Captain Arthur Phillip (1786 portrait by Francis Wheatley, National Portrait Gallery, London)


In 1770, Captain James Cook began the daunting task of mapping the east coast of Australia. Up until that time, that section of Australia was unknown to the European world. In fact, during his travels, Captain Cook not only began mapping the area, but he claimed eastern Australia for King George III on August 22, 1779.

So with this beginning, the First Fleet was dispatched. It comprised of 11 ships and over 1,300 people. In January of 1788, Captain Arthur Phillip and his cargo of British prisoners, landed at Port Jackson, site of the what is now Sydney.

Until the U.S. War of Independence, England had sent their prisoners to America. American independence halted that and Britain decided to begin the practice of sending their prisoners to Australia. So, the 11 ships under the command of Captain Phillip had their hulls brimming with English convicts.

Since the new settlers had little knowledge of the land or climate and how to survive on it, they found themselves grossly unprepared for life there. They knew nothing of the plant or animal life. Also, they had to contend with the hostile Aboriginal population.

As a result of an unknown and hostile environment, and due to poor soil conditions in the area, food shortages were severe. These early pioneers had to contend with near starvation issues and everyone eagerly awaited the arrival of the Second Fleet.

The Second Fleet arrived in 1790. Although it provided some badly needed food and supplies, the Second Fleet also brought with it problems of its own. The First Fleet had some 48 people who died on the voyage. This number rose to 278 on the voyage of the Second Fleet.

In fact, since sickness and disease were so prevalent on the Second Fleet, it became known as the "Death Fleet". The horrible conditions onboard the ships were largely due to the lack of safeguards which had been in place for transporting prisoners to America were absent on the long voyage to Australia.

Although the British government did have regulations for the transport of convicts, these regulations were mostly ignored. Prisoners were to be fed, given access to fresh air, cleaned and fumigated daily, but due to either ignorance or inefficiency on the part of the crew, the precautions were neglected.

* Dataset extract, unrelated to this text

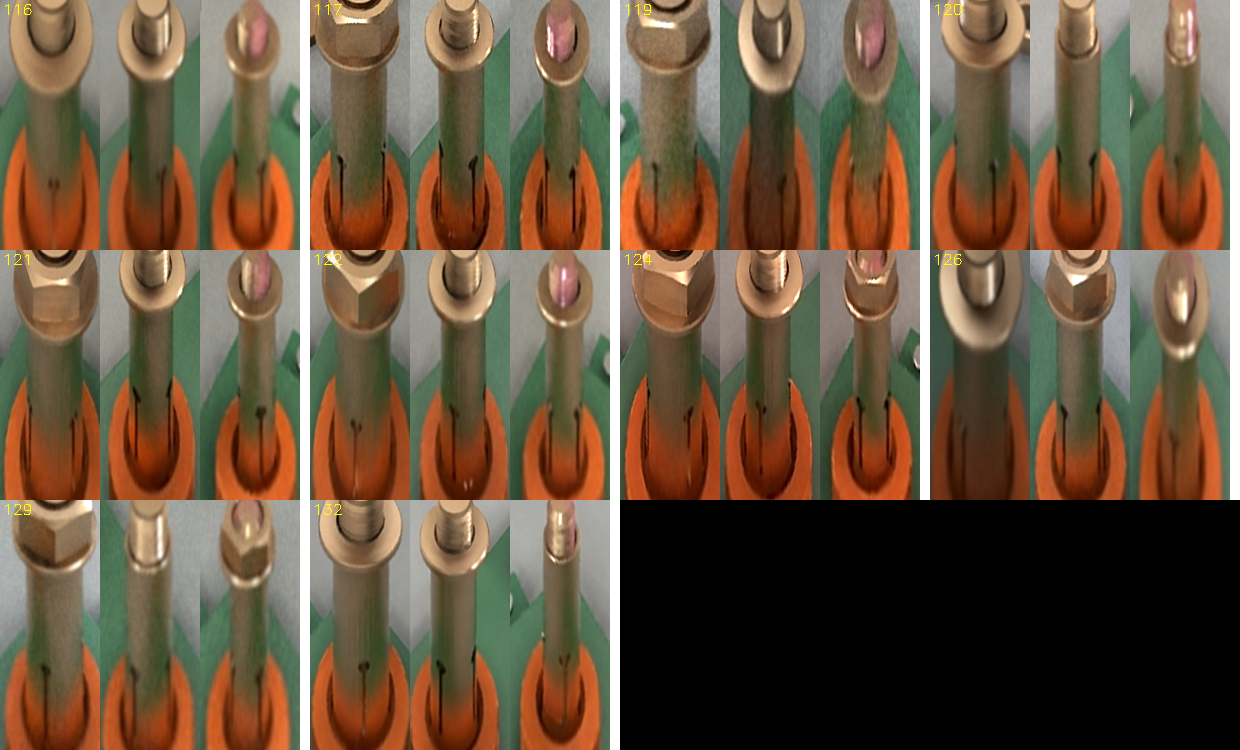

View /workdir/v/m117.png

Upon the ships return to England, an inquest into the treatment of the prisoners was held to determine who was to blame for the high rate of death on the voyage. Although charges were brought against the ships' masters and surgeons, only Donald Trial, master of the ship Neptune and his chief mate were ever tried. All of the other culprits disappeared before any arrest could be made.

In spite of these and other problems, however, the small settlement which was to become Sydney grew and prospered. Australia Day is celebrated on January 26 to commemorate the founding of what is now Australia.